Nagel: “Maar er is altijd een tweede speech van Johan van Hulst. In het begin werd daar een speciale reden voor bedacht, bijvoorbeeld het uitreiken van de prijs aan degene die de meeste pech had gehad en die vervolgens mocht speechen vanwege het dankwoord. Het werd in korte tijd een met grote geestdrift begroete traditie. Geestig, vol overgave en zijn ongekende eloquente gaven uitserverend, spreekt Johan van Hulst voor de vuist weg, alle andere sprekers tot gewaardeerde amateurs degraderend. Zijn speeches zijn inmiddels ook overgewaaid naar de traditionele slotsnertmaaltijd waar de honderden deelnemers de briljant gekozen woorden van de zowel oude als Jonge Caïssaspeler met een oorverdovend applaus belonen.”

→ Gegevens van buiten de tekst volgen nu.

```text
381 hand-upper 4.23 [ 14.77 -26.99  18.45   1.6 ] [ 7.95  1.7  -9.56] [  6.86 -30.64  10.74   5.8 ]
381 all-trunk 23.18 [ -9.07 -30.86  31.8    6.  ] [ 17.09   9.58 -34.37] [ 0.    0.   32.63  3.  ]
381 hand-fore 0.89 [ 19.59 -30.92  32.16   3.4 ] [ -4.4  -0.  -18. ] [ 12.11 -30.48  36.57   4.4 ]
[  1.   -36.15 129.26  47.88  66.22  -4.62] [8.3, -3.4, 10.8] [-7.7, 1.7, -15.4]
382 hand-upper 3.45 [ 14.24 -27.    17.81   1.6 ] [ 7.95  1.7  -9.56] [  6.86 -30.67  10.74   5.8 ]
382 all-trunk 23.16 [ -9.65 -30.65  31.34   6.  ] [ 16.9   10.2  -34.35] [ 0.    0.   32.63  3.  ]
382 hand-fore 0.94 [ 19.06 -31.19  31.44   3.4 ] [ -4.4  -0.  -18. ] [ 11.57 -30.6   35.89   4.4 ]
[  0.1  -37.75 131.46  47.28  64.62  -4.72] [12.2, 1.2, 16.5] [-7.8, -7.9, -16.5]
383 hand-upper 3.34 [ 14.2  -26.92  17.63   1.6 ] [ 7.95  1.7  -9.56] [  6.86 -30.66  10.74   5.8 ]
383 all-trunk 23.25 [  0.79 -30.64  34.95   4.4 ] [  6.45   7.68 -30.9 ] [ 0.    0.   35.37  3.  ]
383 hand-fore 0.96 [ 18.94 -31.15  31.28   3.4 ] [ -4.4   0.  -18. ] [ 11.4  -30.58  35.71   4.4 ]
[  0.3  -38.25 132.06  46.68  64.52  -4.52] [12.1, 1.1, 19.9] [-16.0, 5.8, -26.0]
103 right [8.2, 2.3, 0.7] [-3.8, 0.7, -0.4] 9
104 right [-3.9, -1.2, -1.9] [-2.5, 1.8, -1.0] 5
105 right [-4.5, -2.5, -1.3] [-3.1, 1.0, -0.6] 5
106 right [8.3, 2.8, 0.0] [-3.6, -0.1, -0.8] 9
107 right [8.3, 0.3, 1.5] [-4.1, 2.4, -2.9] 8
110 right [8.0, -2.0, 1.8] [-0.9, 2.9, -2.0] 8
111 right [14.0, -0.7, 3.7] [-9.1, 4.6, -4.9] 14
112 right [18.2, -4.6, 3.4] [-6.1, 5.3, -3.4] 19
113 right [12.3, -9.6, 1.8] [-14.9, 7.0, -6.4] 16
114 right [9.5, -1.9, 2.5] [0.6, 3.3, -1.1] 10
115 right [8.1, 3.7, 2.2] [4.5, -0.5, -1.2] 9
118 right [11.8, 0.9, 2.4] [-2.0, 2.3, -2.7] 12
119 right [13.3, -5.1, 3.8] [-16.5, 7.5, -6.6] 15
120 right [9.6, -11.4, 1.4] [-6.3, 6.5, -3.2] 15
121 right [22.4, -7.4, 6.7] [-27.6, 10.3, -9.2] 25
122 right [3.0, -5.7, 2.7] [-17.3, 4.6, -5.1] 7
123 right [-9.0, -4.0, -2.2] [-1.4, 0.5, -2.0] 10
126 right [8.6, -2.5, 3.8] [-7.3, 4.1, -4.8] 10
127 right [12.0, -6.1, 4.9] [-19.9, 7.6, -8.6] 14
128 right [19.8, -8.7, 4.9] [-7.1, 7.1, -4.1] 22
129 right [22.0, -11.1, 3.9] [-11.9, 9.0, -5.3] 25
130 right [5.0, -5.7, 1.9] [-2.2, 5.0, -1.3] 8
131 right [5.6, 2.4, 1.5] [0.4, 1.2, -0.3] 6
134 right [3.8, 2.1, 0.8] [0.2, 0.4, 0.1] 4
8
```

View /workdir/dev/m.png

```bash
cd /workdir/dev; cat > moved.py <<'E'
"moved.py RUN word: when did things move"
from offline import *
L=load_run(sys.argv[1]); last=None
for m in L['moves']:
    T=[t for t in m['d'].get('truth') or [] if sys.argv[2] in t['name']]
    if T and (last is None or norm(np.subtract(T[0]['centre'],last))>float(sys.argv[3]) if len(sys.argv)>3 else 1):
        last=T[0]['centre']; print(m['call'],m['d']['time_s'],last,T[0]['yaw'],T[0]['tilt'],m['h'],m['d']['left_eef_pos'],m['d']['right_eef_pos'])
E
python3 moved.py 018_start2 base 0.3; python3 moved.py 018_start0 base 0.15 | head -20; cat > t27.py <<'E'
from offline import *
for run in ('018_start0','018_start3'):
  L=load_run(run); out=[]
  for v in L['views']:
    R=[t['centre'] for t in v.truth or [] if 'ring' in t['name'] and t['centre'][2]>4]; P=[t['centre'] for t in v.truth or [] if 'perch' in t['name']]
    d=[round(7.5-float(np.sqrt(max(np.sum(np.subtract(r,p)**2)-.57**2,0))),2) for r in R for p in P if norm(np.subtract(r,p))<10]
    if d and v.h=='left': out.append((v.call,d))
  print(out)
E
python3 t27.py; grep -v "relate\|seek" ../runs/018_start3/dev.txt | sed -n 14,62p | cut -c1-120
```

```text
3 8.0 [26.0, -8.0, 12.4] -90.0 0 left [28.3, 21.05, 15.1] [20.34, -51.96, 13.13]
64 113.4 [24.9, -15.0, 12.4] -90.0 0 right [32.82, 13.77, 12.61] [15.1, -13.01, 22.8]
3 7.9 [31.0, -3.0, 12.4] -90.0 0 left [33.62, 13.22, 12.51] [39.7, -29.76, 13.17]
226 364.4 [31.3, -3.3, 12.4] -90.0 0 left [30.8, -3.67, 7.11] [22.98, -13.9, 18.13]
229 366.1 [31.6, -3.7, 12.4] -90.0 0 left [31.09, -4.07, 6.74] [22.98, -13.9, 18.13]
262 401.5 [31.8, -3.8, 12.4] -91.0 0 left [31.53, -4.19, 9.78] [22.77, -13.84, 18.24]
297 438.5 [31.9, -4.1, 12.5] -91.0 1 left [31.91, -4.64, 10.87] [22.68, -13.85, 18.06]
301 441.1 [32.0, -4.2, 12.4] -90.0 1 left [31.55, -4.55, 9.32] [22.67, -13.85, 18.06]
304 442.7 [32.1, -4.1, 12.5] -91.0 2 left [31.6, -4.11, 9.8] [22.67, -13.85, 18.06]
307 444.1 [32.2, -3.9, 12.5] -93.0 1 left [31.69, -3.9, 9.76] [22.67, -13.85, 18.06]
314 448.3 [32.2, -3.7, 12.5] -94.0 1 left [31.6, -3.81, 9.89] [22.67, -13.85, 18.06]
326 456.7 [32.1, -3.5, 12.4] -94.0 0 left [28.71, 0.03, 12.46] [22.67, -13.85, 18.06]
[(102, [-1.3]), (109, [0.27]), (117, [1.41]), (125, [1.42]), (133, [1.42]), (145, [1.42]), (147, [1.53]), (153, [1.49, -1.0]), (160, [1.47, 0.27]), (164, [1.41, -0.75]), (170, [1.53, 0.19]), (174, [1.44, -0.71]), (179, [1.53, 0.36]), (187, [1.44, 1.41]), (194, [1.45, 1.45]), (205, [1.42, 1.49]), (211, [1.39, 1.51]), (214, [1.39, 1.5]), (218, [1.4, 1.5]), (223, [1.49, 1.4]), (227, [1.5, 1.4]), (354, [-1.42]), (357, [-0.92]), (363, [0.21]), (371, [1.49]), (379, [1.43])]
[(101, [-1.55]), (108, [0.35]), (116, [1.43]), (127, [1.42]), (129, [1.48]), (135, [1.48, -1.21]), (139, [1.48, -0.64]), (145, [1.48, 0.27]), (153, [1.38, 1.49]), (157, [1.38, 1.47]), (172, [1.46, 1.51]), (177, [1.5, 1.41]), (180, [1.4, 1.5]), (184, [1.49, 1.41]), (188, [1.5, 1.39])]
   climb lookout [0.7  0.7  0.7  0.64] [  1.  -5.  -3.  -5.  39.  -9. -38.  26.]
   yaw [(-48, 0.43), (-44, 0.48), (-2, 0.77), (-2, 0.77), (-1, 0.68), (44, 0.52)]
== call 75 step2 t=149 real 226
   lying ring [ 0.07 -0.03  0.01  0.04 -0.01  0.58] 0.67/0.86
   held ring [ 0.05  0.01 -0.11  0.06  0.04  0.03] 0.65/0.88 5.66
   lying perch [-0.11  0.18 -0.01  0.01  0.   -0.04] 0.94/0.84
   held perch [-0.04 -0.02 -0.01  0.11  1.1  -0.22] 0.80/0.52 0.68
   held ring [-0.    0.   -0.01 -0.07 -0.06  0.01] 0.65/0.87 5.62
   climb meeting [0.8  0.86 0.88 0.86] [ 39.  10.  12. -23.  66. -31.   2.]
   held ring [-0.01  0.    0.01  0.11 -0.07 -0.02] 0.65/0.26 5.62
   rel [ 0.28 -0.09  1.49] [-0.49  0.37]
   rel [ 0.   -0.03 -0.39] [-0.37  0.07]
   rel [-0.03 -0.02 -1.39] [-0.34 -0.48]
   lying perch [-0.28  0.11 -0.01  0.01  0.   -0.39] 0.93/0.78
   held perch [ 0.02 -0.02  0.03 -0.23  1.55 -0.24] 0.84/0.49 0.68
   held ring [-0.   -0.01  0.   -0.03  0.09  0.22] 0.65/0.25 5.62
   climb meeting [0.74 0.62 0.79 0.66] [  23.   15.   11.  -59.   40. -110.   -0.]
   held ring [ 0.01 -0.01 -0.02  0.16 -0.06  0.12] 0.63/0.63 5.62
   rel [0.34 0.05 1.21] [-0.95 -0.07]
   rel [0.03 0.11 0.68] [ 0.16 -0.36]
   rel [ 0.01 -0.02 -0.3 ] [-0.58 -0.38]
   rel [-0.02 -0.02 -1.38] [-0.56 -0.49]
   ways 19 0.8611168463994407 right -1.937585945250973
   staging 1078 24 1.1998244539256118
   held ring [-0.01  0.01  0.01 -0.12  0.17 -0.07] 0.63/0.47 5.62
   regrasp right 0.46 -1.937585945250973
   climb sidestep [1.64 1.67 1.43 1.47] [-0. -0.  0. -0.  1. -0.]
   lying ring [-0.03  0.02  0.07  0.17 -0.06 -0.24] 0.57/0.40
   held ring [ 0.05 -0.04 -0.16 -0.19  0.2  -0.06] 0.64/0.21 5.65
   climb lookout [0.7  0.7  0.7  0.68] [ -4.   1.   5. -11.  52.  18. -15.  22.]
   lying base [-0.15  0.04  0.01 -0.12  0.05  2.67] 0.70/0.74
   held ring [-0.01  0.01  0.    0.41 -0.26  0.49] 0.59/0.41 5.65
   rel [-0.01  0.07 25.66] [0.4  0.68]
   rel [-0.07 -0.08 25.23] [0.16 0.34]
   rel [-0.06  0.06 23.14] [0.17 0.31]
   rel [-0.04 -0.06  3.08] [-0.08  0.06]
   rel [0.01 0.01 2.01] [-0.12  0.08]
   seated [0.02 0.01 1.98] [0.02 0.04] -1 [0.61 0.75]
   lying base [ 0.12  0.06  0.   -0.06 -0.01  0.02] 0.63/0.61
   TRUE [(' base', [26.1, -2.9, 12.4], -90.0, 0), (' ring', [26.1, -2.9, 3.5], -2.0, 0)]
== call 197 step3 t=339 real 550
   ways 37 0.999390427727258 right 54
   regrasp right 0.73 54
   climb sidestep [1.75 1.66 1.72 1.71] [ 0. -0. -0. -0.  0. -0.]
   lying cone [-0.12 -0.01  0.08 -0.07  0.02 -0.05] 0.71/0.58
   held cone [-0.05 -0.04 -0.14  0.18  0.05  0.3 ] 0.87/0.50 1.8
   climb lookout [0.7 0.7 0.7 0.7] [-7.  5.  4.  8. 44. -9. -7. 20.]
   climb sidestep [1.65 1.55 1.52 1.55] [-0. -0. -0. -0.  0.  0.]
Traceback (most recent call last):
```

Dick Dolman (PvdA) was van 1970 tot 1990 lid van de Tweede Kamer, waarvan hij van 1979 tot 1989 voorzitter was. Hij schrijft dat al in 1974 een groep parlementariërs deelnam aan het Hoogovenstoernooi, wat door de toernooidirectie dankbaar werd aangegrepen voor publicitaire doeleinden. De piepjonge Frank de Grave was een van zijn gevaarlijkste tegenstanders. Toen Nagel in de Eerste Kamer kwam, nam die zijn medesenatoren Dick van Kleef, Bas de Gaay Fortman en Johan Hulst mee naar Wijk aan Zee. De Eerste Kamerleden waren sterker dan hun collega’s van de Tweede Kamer. Dolman schrijft bescheiden dat hij tegen Nagel en Van Hulst elk eenmaal remise heeft gespeeld. Van Hulst zou eens gezegd hebben: “Ik speel door tot ik iets beter sta en dan bied ik remise aan.”
Dolman: “Dit neemt niet weg dat Van Hulst menigmaal kampioen werd als parlementariër en als oud-parlementariër. Zo speelde hij ook om een soort Johan Cruyff-schaal tegen de jonge generatie, waar hij de verse senator Ed van Thijn van het bord veegde.”
Sytze Faber (CDA) was van 1977 tot 1985 lid van de Tweede Kamer. Hij kwam er in Wijk aan Zee pas omstreeks 2005 bij, toen hij bijna tien jaar in het organisatiecomité zat van het toernooi in Hoogeveen. Faber was daar burgemeester en was daarna ook geruime tijd bestuurslid van de KNSB.
Faber had bij het Friesch Dagblad een collega, Hendrik Algra, die een eredoctoraat kreeg en dus eigenlijk geen echte hoogleraar was. Faber: “Als Algra tijdens de vergaderingen het had over Van Hulst zweemde dat soms een beetje naar stereotypen van een autodidact (Algra) over iemand die er echt voor had gestudeerd (Van Hulst): hij had het wel erg goed met zichzelf getroffen, aan boekenwijsheden geen gebrek en was het wel helemaal pluis met de (christelijke) koersvastheid? Toen ik tientallen jaren later in Wijk aan Zee Johan van Hulst voor het eerst in levende lijve ontmoette, bleek me dat Algra het indertijd niet helemaal uit de stenen had gegraven. Johan van Hulst gooit zichzelf inderdaad niet weg. Zijn belezenheid maakt indruk en dat ontgaat hem niet. En hij is inderdaad geen vuurspuwende god van de gereformeerde Olympus;. Milde ironie en humor omhullen hem.”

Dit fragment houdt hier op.